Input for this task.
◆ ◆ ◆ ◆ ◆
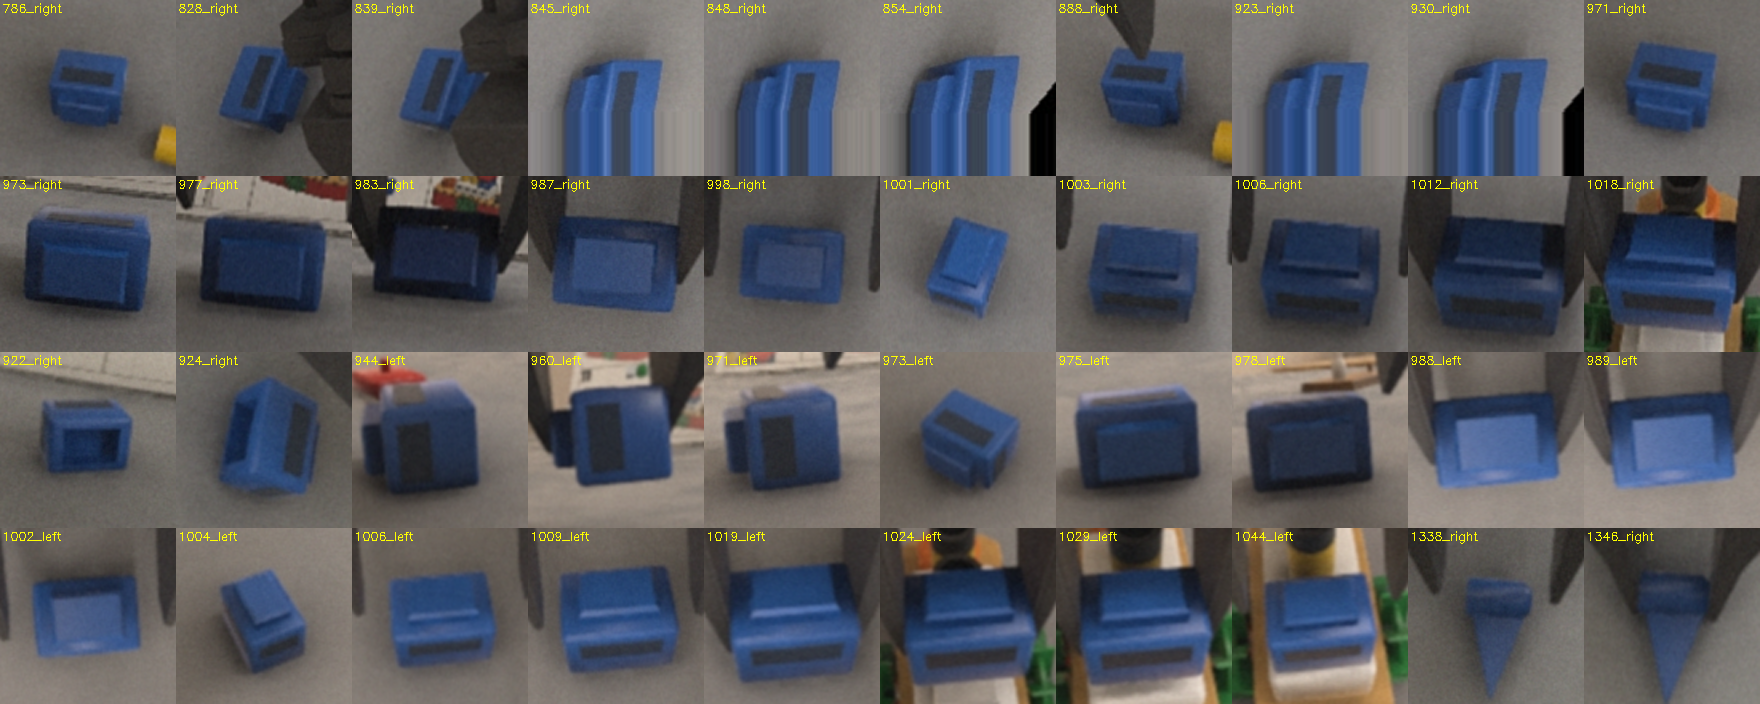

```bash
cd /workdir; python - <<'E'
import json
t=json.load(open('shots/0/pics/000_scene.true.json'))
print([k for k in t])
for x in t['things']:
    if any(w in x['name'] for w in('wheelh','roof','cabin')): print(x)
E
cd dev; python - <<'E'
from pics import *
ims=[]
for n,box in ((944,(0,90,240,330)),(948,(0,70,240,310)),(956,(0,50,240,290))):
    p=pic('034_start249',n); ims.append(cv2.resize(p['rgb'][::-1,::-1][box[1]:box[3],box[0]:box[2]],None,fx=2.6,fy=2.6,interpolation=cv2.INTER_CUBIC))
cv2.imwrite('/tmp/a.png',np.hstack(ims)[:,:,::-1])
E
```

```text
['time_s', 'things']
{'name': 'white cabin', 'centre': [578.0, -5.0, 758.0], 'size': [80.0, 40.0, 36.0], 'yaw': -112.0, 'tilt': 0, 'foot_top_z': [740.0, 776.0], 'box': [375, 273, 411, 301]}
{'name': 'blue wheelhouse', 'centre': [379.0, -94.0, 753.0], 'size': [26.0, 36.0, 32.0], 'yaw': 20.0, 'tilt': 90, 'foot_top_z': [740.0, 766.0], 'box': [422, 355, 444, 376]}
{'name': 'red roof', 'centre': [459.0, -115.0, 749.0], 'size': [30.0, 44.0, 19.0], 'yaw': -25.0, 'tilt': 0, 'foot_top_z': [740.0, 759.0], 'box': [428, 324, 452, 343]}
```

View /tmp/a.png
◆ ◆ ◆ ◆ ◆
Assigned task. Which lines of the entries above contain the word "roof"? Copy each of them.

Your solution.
    if any(w in x['name'] for w in('wheelh','roof','cabin')): print(x)
{'name': 'red roof', 'centre': [459.0, -115.0, 749.0], 'size': [30.0, 44.0, 19.0], 'yaw': -25.0, 'tilt': 0, 'foot_top_z': [740.0, 759.0], 'box': [428, 324, 452, 343]}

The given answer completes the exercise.